I’m aware that I’ve only scratched the surface of possible topics in the history of public memory. I haven’t, for example, discussed museums as institutions of public memory, or the public memory of gender and sexuality, largely because others are more qualified to write about those topics than I am. So now, over to you: what do you see as the key challenges and gaps in writing the history of public memory in Aotearoa New Zealand?


[1] See, in particular, Damon Salesa, ‘New Zealand’s Pacific’, in Giselle Byrnes (ed.), The New Oxford History of New Zealand (South Melbourne: Oxford University Press, 2009), pp. 149-172.

[2] Senka Božić-Vrbančić, Tarara: Croats and Maori in New Zealand: Memory, Belonging, Identity (Dunedin: Otago University Press, 2008).

[3] See, for example, Judith Binney, Stories without End: Essays 1975-2010 (Wellington: Bridget Williams Books, 2010); Rachel Buchanan, The Parihaka Album: Lest We Forget (Wellington: Huia Publishers, 2009); Rachel Buchanan, Ko Taranaki Te Maunga (Wellington: Bridget Williams Books, 2018).

[4] For a case study, see Ewan Morris, ‘Māori Monument or Pākehā Propaganda? The Memorial to Keepa Te Rangihiwinui, Whanganui’, in Annabel Cooper, Lachy Paterson and Angela Wanhalla (eds), The Lives of Colonial Objects (Dunedin: Otago University Press, 2015), pp. 230-235.

[5] Annabel Cooper, Filming the Colonial Past: The New Zealand Wars on Screen (Dunedin: Otago University Press, 2018). See also Alistair Fox, Barry Keith Grant and Hilary Radner (eds), New Zealand Cinema: Interpreting the Past (Bristol: Intellect, 2011).

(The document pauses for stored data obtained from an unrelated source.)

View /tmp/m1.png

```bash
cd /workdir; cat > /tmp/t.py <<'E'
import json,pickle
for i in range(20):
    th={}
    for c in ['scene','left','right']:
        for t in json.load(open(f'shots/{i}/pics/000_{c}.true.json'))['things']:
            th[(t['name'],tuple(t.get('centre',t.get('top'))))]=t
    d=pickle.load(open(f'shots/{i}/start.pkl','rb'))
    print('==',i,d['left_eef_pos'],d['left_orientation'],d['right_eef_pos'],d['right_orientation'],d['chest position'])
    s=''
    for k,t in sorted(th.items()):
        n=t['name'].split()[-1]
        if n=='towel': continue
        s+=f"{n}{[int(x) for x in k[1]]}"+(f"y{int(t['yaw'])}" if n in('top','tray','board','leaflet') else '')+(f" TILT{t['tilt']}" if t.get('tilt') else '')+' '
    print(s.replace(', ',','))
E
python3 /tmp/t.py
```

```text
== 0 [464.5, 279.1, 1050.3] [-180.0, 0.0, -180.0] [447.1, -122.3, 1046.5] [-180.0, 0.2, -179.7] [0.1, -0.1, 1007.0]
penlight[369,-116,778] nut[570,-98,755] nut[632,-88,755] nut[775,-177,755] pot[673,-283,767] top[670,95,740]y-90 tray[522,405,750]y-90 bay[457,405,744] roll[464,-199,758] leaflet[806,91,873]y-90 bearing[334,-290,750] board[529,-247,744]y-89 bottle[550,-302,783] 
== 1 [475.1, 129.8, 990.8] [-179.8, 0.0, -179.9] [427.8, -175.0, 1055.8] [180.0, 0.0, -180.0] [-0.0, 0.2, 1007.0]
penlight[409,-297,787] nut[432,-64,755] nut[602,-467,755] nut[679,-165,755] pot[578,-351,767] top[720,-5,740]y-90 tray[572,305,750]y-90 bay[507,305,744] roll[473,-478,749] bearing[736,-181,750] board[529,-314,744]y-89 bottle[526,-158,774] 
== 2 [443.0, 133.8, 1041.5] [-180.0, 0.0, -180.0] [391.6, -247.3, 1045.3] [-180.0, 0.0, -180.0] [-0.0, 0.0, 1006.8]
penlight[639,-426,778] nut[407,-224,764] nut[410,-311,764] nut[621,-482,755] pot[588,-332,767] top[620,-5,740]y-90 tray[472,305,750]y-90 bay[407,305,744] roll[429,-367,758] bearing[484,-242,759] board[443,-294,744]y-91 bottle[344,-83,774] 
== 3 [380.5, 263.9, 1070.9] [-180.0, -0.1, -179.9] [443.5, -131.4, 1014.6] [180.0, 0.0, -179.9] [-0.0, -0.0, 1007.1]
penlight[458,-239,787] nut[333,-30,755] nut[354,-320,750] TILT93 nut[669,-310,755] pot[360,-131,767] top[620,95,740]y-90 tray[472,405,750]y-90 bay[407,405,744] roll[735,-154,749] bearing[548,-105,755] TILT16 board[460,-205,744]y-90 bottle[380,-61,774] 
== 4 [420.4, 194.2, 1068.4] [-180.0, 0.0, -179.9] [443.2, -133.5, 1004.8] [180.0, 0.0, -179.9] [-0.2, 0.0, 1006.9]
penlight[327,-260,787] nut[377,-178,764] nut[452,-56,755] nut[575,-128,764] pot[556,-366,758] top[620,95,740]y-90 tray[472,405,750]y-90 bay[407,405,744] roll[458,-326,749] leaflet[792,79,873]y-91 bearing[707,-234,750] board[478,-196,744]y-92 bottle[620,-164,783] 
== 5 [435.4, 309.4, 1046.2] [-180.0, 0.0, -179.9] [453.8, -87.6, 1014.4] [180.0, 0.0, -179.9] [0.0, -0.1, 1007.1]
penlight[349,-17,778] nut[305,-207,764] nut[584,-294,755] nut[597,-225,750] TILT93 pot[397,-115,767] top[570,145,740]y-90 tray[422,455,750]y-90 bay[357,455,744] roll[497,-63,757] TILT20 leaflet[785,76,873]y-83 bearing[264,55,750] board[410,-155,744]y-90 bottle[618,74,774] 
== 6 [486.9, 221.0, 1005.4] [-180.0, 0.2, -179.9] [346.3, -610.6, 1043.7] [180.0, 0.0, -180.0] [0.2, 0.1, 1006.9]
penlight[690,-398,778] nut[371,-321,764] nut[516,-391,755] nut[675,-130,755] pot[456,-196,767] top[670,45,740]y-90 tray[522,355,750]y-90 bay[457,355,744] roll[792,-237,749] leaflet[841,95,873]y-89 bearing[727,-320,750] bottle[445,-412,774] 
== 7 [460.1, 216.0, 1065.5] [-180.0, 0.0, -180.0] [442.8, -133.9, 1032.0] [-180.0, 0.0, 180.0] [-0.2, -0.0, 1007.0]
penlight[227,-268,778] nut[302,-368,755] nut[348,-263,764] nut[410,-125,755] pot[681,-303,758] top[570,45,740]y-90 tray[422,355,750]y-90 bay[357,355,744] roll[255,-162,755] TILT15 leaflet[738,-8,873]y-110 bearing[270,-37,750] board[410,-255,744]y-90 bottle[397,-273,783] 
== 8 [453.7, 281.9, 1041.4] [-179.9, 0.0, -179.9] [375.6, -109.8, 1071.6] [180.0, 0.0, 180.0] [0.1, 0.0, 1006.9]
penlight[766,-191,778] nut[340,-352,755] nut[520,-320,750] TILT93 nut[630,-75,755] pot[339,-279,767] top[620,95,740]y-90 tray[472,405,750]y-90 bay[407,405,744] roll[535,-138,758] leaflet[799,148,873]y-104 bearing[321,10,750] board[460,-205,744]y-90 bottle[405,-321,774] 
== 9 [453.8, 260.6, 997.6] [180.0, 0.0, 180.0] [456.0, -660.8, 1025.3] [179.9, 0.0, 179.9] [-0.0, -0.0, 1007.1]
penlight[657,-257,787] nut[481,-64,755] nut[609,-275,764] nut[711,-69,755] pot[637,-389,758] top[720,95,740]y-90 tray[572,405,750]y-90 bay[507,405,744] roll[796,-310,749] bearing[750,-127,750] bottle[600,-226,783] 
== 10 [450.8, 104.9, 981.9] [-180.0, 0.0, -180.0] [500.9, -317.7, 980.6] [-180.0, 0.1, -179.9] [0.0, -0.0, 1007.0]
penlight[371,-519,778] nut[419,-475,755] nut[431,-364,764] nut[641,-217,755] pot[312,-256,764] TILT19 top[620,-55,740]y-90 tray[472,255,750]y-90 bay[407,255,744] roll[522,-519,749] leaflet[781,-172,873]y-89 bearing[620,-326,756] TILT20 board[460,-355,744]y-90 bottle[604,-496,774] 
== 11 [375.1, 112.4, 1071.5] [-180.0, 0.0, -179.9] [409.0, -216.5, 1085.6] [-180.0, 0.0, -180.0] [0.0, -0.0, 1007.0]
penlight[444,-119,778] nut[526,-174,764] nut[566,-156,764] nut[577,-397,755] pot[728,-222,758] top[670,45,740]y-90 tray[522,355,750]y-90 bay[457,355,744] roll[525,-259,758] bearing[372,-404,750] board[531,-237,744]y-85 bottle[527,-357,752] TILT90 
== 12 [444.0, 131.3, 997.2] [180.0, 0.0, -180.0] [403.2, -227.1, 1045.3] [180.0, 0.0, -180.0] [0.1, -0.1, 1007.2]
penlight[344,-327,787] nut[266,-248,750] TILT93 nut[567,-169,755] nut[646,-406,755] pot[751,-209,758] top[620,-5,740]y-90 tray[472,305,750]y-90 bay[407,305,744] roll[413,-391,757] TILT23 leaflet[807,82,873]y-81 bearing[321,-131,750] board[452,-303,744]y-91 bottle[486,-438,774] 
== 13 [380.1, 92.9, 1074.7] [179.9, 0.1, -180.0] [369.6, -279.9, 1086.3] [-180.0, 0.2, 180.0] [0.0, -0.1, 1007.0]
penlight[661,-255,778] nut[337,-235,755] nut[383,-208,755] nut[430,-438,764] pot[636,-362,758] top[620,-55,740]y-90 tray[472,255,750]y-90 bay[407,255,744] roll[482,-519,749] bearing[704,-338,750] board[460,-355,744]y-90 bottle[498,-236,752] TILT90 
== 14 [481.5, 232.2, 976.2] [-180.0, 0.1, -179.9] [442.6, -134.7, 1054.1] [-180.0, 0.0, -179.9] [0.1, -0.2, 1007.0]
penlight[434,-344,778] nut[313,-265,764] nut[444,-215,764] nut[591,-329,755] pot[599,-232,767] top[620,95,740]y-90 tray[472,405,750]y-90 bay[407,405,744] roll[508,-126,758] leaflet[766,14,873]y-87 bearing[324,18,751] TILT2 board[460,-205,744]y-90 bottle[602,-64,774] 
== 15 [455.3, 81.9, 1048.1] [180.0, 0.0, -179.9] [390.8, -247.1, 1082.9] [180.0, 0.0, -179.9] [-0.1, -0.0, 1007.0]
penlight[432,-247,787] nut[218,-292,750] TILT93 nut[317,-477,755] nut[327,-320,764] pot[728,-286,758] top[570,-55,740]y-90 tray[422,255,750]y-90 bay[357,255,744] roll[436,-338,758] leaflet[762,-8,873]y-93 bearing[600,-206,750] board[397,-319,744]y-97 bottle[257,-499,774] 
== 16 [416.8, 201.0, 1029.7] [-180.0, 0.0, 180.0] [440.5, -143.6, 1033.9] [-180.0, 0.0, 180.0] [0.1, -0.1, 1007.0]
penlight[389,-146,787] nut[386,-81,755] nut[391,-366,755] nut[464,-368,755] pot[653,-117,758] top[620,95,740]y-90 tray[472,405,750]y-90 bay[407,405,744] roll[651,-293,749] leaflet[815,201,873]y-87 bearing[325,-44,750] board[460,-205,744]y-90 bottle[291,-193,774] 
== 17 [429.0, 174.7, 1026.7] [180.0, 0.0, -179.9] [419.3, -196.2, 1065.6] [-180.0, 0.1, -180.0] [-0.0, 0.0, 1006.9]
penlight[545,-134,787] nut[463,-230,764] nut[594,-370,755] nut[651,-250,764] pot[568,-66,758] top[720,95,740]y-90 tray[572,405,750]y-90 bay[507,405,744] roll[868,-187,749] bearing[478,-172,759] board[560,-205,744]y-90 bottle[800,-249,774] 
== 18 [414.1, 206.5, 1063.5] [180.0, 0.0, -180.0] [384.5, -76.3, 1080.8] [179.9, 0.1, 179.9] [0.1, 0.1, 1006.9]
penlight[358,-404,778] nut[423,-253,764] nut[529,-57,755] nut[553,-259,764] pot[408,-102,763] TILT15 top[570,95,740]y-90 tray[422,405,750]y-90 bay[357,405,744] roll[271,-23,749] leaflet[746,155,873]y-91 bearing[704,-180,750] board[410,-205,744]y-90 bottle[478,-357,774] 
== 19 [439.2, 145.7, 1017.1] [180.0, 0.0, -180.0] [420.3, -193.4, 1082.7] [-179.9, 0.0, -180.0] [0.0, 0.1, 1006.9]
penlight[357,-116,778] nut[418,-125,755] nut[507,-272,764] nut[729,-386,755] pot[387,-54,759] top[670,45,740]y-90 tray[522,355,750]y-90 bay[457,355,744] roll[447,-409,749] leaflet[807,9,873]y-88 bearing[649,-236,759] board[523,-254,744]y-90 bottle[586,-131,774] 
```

[6] Leonard Bell, Colonial Constructs: European Images of Maori, 1840-1914 (Auckland: Auckland University Press, 1992), esp. ch. 4; Rebecca Rice, Unsettling: Art and the New Zealand Wars (Victoria University of Wellington, Art History Lecture Series 14, 2016); Roger Blackley, Galleries of Maoriland: Artists, Collectors and the Māori World, 1880-1910 (Auckland: Auckland University Press, 2018).

[7] Richard Wolfe, It’s in the Post: The Stories Behind New Zealand Stamps (Nelson: Craig Potton Publishing, 2010).